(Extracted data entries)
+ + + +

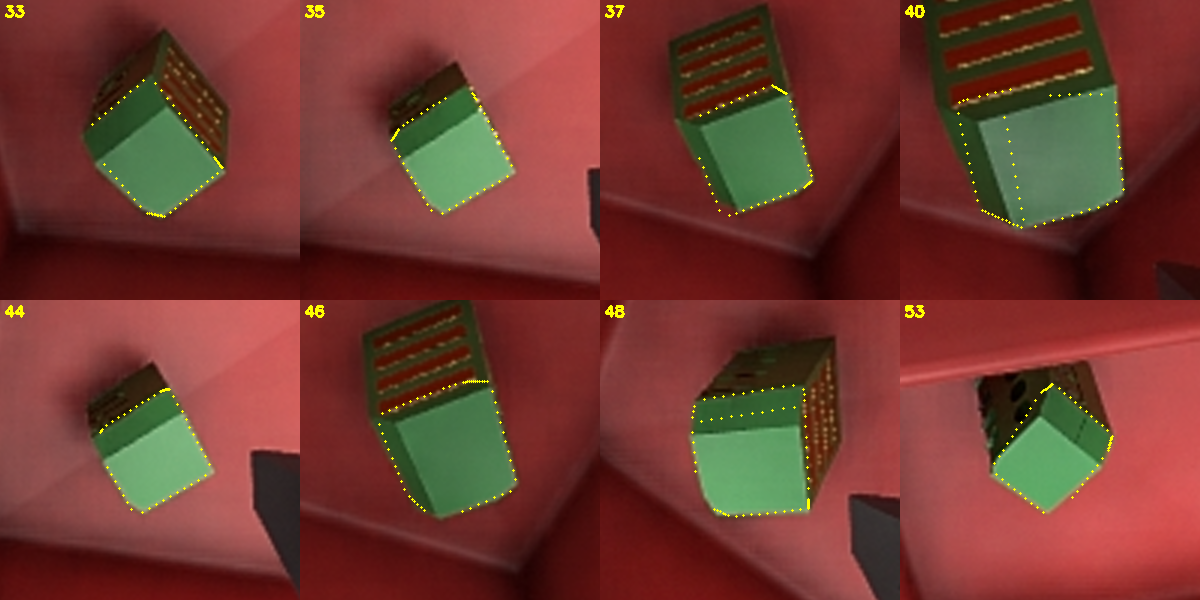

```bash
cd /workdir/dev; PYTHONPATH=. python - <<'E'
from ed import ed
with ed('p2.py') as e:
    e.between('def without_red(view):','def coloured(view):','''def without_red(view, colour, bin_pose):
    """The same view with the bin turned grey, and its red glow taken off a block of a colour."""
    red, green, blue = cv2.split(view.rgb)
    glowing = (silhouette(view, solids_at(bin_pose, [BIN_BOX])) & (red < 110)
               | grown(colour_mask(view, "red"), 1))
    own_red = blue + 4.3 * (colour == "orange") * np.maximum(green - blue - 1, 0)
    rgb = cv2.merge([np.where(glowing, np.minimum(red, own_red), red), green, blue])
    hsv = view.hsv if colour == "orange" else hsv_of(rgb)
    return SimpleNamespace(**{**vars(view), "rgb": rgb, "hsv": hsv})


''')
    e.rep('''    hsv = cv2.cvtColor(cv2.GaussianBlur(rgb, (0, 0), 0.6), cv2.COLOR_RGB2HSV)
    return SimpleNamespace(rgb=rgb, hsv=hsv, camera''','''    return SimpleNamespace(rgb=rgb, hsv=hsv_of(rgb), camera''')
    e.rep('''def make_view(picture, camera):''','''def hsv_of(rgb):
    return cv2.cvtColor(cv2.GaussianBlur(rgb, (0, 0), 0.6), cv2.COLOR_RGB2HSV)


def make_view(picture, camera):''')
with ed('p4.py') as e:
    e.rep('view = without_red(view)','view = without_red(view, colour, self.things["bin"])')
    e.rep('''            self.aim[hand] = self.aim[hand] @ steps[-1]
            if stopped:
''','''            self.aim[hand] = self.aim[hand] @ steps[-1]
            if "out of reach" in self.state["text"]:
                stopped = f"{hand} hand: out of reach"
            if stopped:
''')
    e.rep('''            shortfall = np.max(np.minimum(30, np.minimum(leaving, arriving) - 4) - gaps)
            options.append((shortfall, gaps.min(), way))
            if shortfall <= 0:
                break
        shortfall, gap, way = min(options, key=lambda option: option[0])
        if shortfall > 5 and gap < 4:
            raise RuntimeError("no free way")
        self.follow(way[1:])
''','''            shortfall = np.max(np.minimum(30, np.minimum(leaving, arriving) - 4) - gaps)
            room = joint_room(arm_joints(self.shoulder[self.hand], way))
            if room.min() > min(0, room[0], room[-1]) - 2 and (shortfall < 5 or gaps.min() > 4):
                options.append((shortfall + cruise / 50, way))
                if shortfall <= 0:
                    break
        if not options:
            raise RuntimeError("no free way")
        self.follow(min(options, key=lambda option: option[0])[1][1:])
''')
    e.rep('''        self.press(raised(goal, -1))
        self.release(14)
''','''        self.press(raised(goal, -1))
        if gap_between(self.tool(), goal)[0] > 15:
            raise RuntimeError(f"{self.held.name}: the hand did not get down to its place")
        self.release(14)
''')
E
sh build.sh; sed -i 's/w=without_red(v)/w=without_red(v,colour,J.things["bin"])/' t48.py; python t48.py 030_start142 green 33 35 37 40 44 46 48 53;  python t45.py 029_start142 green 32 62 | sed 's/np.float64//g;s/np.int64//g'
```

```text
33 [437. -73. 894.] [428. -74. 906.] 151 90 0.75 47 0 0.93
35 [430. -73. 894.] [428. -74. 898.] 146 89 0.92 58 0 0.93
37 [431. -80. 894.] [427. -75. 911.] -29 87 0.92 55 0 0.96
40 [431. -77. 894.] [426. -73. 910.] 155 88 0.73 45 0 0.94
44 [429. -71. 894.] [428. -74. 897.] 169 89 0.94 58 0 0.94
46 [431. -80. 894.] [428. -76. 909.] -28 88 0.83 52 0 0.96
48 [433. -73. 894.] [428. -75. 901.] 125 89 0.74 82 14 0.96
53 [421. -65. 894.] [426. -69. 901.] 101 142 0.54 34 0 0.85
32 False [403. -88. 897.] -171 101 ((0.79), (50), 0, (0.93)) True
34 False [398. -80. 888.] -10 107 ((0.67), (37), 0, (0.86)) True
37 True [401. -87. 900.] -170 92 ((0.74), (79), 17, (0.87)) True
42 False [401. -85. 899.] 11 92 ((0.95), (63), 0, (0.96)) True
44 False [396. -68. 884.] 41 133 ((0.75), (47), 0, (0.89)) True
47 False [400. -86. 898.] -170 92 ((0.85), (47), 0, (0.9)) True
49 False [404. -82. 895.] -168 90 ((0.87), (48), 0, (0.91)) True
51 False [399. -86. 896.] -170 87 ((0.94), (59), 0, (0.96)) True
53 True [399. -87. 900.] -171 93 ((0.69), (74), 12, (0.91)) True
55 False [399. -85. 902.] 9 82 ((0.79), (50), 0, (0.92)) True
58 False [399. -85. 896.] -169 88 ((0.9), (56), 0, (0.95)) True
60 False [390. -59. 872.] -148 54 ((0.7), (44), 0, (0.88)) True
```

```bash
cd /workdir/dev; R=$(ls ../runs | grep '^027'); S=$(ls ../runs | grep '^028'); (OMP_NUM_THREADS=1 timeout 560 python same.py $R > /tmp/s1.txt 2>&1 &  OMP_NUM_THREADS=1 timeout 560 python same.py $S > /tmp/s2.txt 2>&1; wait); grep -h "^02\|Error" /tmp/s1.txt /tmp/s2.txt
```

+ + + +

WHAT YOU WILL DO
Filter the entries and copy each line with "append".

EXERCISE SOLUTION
            options.append((shortfall, gaps.min(), way))
                options.append((shortfall + cruise / 50, way))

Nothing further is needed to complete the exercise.